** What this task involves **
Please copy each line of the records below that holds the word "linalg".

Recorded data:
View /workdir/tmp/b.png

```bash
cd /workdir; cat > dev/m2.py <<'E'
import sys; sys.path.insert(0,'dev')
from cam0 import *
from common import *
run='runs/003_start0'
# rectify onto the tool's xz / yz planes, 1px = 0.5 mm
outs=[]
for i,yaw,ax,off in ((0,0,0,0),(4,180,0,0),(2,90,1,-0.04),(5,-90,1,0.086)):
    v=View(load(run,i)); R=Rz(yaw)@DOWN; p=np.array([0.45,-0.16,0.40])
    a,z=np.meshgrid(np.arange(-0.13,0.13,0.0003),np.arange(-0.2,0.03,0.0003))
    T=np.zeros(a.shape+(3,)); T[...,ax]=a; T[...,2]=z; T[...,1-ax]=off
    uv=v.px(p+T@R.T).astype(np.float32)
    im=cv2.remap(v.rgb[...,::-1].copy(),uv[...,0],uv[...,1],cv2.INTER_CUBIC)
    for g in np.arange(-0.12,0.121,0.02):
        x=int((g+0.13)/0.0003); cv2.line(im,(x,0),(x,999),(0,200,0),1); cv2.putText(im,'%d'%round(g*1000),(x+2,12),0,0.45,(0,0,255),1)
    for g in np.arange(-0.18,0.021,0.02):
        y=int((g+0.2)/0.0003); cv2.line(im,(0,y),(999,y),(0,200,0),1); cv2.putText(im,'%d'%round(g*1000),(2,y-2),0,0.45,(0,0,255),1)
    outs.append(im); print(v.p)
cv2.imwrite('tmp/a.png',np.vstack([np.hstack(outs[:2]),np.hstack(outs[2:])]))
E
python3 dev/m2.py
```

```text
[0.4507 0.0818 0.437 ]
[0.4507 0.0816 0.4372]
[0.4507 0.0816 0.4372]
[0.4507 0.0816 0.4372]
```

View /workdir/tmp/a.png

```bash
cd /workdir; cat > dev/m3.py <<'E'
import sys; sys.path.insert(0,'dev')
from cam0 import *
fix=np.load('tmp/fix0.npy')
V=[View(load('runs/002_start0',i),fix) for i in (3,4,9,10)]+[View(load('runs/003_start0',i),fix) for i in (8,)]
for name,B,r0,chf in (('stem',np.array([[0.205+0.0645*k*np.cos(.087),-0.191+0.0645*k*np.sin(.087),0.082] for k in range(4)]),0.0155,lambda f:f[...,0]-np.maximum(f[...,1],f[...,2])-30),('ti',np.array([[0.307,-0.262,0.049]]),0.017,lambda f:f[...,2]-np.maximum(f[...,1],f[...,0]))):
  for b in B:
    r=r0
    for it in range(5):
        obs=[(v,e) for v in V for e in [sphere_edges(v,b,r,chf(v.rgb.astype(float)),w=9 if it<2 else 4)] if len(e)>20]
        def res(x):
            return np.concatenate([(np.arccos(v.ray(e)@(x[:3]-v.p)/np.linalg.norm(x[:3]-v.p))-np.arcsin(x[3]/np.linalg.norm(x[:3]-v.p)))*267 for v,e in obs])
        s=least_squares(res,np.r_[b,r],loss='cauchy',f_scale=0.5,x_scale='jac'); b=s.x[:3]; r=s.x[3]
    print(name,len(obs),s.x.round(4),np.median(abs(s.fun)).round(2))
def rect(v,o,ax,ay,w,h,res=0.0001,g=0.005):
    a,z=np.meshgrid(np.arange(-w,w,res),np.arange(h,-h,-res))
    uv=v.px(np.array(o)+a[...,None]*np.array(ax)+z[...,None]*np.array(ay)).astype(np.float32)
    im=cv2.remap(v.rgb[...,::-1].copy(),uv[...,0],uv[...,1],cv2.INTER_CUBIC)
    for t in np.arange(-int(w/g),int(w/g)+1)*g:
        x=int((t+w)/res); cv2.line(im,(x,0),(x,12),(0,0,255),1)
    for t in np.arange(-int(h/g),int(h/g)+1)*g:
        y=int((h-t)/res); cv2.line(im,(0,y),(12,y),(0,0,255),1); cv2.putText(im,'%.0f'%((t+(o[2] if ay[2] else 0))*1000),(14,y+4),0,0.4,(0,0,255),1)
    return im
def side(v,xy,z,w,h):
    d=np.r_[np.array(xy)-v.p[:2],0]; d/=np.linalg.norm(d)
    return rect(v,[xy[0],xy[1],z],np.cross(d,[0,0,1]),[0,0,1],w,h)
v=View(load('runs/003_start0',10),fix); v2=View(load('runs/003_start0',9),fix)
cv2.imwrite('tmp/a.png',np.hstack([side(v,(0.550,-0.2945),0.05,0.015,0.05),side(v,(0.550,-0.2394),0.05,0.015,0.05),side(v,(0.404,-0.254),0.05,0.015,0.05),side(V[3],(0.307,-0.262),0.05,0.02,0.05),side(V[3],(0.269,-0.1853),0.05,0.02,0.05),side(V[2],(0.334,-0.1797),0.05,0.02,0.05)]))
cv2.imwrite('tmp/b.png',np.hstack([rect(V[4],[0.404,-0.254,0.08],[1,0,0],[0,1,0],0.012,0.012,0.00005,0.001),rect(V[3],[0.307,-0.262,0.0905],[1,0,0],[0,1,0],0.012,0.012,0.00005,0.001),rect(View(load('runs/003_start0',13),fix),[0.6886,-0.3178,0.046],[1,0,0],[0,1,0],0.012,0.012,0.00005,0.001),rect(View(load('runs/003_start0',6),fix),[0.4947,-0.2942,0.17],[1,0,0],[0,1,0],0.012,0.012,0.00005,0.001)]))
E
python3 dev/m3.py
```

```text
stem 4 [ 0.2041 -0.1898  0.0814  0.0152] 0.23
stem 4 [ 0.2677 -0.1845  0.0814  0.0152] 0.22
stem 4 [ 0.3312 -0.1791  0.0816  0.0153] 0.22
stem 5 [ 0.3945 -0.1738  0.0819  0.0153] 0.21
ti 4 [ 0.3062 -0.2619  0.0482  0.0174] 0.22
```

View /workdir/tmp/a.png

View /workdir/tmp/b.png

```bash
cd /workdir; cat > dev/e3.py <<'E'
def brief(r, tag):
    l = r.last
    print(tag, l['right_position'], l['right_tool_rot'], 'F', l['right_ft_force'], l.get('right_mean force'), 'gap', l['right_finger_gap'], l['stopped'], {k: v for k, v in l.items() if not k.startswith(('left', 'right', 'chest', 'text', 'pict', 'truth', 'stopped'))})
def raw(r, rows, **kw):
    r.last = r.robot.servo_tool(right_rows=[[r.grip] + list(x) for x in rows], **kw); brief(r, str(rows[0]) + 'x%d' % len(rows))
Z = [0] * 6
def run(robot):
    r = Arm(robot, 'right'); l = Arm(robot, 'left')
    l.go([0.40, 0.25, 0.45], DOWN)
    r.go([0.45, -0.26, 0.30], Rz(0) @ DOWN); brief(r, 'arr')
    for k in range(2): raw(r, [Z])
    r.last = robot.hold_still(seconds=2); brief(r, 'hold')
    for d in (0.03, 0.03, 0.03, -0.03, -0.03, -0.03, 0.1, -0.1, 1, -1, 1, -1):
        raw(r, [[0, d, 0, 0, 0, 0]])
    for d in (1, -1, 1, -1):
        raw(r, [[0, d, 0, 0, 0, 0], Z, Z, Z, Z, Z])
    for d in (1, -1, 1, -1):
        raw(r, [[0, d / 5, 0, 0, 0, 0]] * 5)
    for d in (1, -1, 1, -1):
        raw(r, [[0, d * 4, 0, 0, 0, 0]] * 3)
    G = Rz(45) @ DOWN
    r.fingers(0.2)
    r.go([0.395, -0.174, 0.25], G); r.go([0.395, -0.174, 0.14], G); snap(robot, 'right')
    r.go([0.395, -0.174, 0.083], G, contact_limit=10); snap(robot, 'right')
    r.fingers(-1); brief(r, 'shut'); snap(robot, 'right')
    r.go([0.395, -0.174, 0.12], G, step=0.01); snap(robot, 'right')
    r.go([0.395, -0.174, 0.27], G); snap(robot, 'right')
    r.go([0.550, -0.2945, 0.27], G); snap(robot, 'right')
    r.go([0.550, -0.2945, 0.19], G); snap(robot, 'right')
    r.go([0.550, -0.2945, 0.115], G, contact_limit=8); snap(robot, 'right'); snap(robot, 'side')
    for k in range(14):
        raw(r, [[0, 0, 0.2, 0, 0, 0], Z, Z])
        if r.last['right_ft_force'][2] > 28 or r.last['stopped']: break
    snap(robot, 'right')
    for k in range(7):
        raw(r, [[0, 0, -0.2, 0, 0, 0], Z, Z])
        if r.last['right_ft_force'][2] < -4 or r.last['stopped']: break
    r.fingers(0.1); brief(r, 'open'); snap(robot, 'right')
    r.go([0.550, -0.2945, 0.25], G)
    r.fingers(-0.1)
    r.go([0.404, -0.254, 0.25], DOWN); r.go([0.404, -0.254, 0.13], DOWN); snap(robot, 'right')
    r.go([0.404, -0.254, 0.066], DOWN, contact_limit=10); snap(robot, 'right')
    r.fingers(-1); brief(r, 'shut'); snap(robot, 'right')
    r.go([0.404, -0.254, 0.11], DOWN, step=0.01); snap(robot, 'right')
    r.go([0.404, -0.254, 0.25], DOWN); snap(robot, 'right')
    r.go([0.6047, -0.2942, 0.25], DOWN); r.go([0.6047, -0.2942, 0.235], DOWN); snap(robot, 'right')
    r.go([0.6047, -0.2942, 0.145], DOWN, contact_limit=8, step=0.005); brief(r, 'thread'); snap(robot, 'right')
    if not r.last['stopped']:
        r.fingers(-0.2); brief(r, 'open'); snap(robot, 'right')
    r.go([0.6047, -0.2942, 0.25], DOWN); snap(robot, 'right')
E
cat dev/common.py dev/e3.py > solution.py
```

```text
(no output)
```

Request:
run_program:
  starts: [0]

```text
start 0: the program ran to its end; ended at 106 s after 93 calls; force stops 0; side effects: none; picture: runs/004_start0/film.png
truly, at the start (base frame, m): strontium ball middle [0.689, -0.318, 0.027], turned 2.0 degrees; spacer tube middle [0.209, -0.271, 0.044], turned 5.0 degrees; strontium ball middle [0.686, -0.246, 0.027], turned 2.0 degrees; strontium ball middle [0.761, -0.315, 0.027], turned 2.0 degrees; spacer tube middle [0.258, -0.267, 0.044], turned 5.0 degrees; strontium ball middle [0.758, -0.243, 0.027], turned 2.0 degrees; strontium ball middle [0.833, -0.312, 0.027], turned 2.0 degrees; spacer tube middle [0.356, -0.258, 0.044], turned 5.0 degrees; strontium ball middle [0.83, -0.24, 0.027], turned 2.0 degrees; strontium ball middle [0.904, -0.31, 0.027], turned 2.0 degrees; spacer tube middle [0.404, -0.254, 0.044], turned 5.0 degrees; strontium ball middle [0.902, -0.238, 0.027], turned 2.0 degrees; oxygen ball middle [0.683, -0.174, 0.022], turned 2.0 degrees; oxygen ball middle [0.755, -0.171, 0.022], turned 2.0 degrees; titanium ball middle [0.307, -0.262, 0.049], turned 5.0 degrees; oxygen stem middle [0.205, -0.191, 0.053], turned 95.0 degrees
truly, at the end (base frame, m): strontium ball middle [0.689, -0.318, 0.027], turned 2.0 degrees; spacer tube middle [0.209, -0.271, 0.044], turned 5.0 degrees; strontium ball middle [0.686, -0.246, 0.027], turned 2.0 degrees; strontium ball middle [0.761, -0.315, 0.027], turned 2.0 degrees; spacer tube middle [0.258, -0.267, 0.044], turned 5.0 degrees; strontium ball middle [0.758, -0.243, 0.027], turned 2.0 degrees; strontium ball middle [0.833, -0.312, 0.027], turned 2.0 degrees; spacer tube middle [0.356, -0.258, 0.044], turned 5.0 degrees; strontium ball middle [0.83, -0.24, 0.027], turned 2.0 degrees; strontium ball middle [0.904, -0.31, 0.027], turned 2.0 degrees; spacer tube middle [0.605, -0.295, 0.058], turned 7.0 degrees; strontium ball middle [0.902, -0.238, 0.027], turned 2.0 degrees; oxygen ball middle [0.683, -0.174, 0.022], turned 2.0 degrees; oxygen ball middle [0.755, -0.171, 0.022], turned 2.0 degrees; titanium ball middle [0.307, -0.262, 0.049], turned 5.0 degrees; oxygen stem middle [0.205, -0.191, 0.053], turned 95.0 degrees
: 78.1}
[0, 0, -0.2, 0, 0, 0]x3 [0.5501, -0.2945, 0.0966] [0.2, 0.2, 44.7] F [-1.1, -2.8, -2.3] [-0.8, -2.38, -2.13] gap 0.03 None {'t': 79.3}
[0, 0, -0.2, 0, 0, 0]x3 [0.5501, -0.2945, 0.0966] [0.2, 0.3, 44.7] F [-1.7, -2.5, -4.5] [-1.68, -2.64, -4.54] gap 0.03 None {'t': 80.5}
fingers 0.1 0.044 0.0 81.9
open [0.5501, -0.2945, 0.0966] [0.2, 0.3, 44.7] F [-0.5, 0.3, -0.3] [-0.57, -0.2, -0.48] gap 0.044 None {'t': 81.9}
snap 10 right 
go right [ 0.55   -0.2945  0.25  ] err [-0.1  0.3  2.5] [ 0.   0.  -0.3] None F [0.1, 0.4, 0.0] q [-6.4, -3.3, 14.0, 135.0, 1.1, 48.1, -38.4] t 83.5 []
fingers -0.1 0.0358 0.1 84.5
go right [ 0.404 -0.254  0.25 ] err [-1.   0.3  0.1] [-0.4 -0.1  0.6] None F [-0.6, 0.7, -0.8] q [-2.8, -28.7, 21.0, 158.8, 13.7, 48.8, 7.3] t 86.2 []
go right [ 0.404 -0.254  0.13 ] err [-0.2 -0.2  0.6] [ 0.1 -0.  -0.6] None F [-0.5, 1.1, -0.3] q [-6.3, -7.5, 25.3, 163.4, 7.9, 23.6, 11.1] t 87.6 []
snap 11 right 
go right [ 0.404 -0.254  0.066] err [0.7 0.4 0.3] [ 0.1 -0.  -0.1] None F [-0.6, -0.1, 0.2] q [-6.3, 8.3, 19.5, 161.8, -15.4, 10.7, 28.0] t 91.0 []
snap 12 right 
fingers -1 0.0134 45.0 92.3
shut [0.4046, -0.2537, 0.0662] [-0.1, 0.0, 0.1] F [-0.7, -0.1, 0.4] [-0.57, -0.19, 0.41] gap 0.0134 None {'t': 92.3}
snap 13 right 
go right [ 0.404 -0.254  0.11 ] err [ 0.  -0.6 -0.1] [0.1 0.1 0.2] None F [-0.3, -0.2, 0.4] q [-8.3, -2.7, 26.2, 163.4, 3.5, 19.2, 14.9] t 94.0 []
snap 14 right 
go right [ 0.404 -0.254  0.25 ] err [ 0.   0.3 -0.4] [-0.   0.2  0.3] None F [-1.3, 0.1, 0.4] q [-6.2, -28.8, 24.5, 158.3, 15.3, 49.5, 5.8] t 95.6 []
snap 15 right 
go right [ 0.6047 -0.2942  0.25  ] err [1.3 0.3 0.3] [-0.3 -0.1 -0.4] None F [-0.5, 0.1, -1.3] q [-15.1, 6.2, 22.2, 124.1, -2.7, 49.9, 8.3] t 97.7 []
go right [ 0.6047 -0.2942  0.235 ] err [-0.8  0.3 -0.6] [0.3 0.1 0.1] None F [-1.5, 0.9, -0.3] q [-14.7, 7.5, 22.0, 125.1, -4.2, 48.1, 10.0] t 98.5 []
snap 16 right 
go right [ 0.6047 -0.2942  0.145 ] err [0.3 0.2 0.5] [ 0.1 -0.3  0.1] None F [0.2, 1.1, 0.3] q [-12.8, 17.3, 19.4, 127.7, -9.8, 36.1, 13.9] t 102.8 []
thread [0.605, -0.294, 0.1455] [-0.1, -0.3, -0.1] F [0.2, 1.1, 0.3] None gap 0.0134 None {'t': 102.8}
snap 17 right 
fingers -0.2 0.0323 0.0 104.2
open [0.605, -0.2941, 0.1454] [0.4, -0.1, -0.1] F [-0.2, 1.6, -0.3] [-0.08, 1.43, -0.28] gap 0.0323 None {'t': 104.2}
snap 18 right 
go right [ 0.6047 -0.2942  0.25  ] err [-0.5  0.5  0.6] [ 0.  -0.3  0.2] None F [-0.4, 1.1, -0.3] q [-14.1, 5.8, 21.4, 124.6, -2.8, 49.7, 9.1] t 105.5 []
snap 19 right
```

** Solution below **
            return np.concatenate([(np.arccos(v.ray(e)@(x[:3]-v.p)/np.linalg.norm(x[:3]-v.p))-np.arcsin(x[3]/np.linalg.norm(x[:3]-v.p)))*267 for v,e in obs])
    d=np.r_[np.array(xy)-v.p[:2],0]; d/=np.linalg.norm(d)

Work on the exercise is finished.